EDITORIAL: Living with a strong NT dollar

Sun, Jan 09, 2011 - Page 8

The latest economic data released last week suggested that the nation’s external trade remains in good shape and domestic inflation is under control. However, the local stock market opened the first week of the year with a fall of 2.12 percent and the New Taiwan dollar passed the key NT$30 per US dollar level at the close of trading on Friday, for the first time in 13 years.

The question is why this positive economic data have not translated into bullish market sentiment. Is foreign capital being pulled out of local equities? Has the central bank become more accepting of a stronger NT dollar?
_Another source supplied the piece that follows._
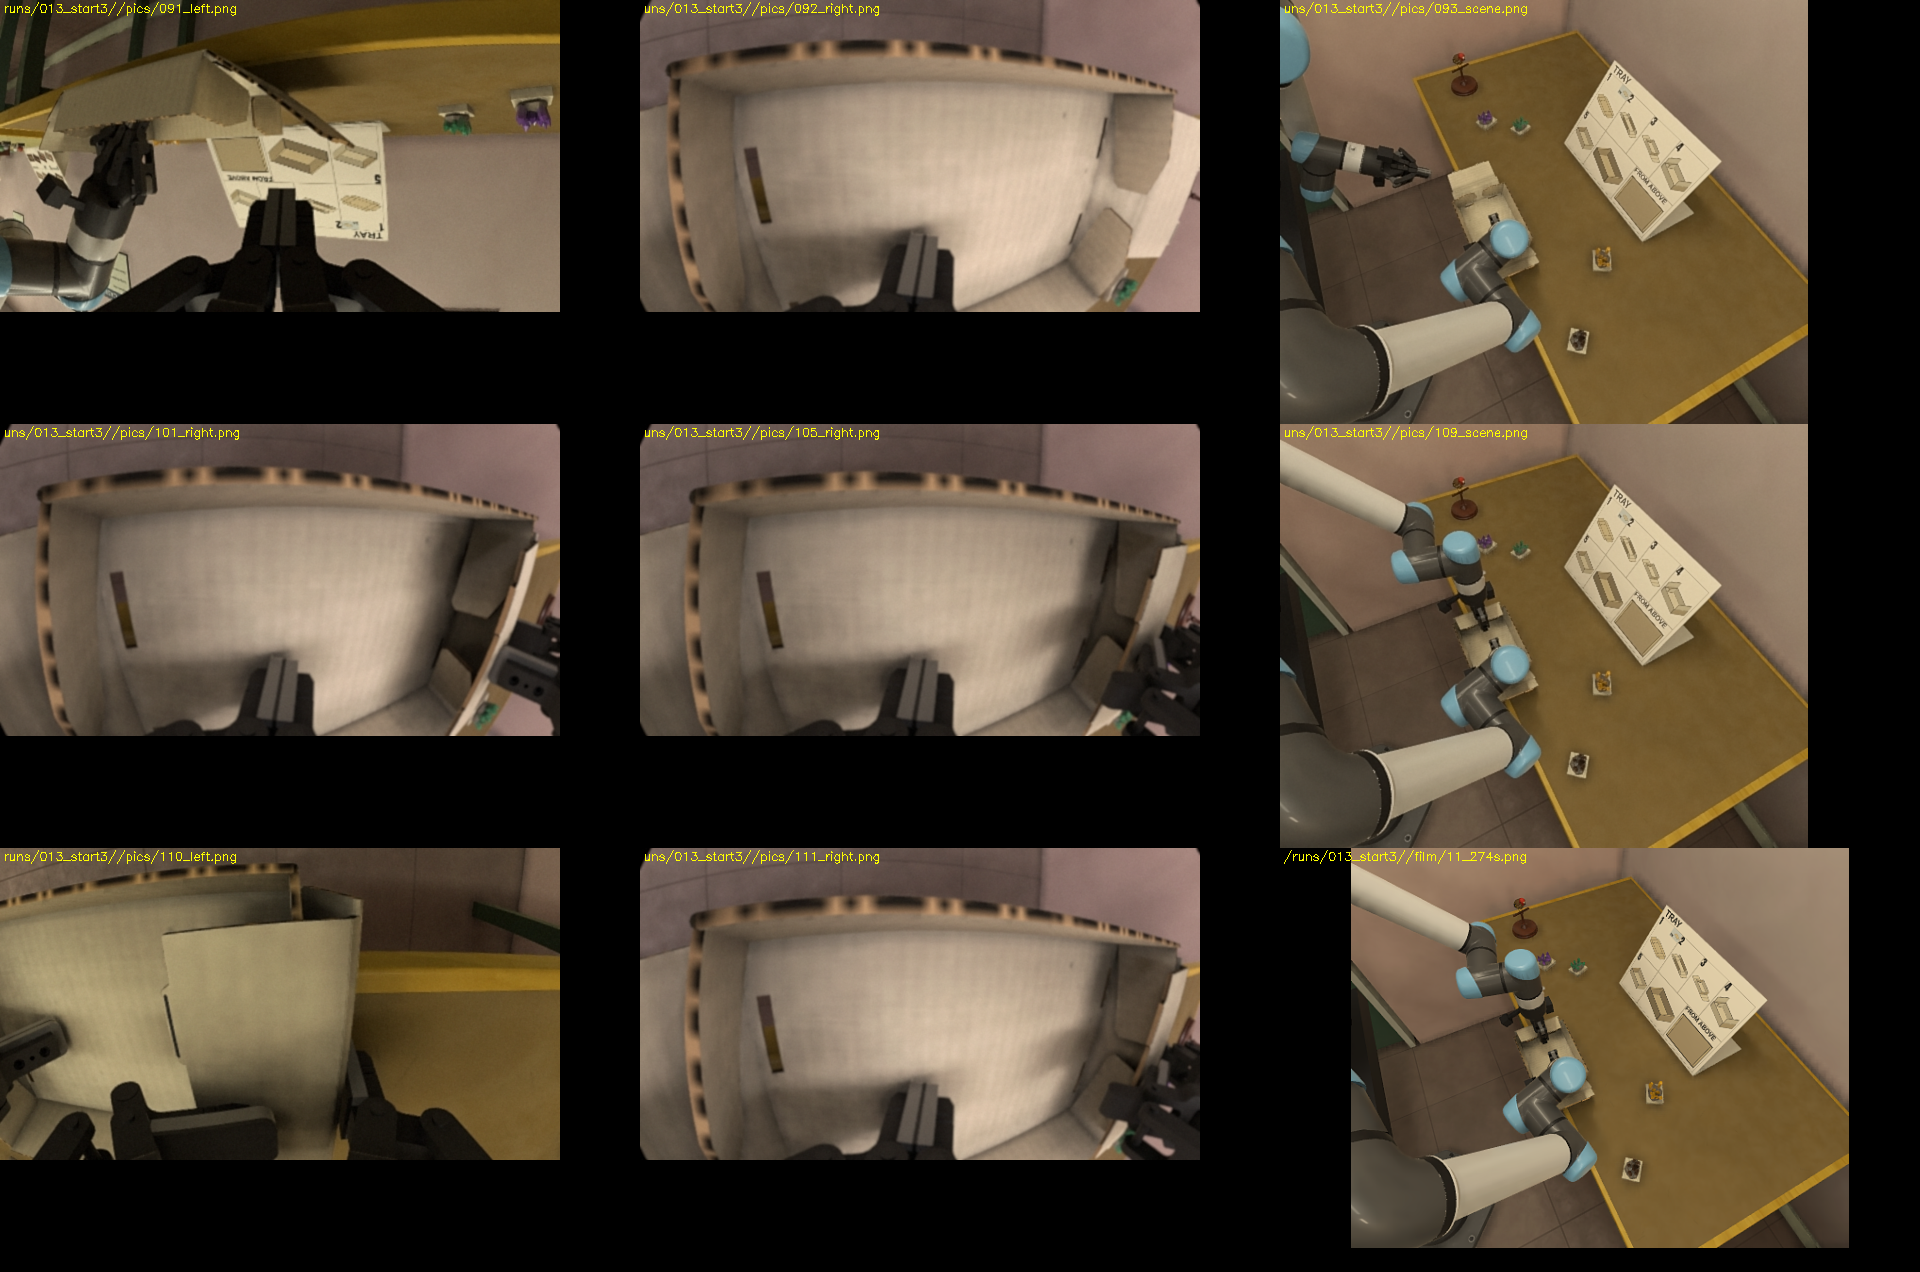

There are no simple answers to these questions. Instead, the current situation reflects the fact that, regardless of how positive the economic data, the business climate and market sentiment can change with unexpected speed.

On Friday, the Ministry of Finance reported that exports last month grew at a pace of 19.1 percent year-on-year to US$23.8 billion, the 14th straight monthly increase, while imports grew 21.4 percent to US$22.2 billion. For the whole of last year, exports expanded 34.8 percent to a record US$274.64 billion and imports at an even more rapid pace of 44.2 percent to US$251.4 billion, also a record.

Last year’s external trade figures were impressive in terms of both exports and imports. However, that recovery is a thing of the past. The recent heavy snowstorms in the US and Europe as well as rising wages in China and efforts to damp down the overheating Chinese economy have now emerged as new worries for Taiwanese exporters.

Local PC brand Acer Inc confirmed last week that it would probably miss its fourth-quarter sales target because of the bad weather in Europe, but it is unlikely to be the only company falling short of its targets this year.

As local shares rose 9.58 percent last year, it would not be unreasonable to expect a short-term market correction, but nothing has changed the central bank’s position on “hot money” inflows and the appreciation of the NT dollar, as long as the extra-loose monetary policy adopted in Western countries remains in place.

As such, the central bank’s decision on Friday — to allow the NT dollar to close the session at NT$29.8 against the US dollar, a level not seen since Oct. 20, 1997 — was unusual. Indeed, although the greenback has recently gained in strength against most Asian currencies and the euro, the NT dollar was one of only two Asian currencies to trade higher against the US dollar on Friday. The other was the New Zealand dollar.

Some argue that the central bank is willing to tolerate a stronger NT dollar because Taiwanese exporters have learned how to hedge foreign exchange losses. Others suggest this is essentially an effort by the central bank to pre-empt inflation driven by rising import material prices.

Perhaps the central bank has come to realize that its alleged interventions in late trading sessions over the past few months has so far failed to ease market expectations of further currency appreciation.

Given that the closing prices of the NT dollar over the past few months has become a reference mark rather than a real price, it is reasonable to assume that the central bank is looking for different ways to deal with the currency issue.

Naturally, the bank is not going to announce what that will be, but it has now sent a clear message to the market that it would accept an NT dollar rise to above the NT$30 level. People must now learn to deal with a stronger NT dollar and exporters especiallyneed to be aware of the possible consequences.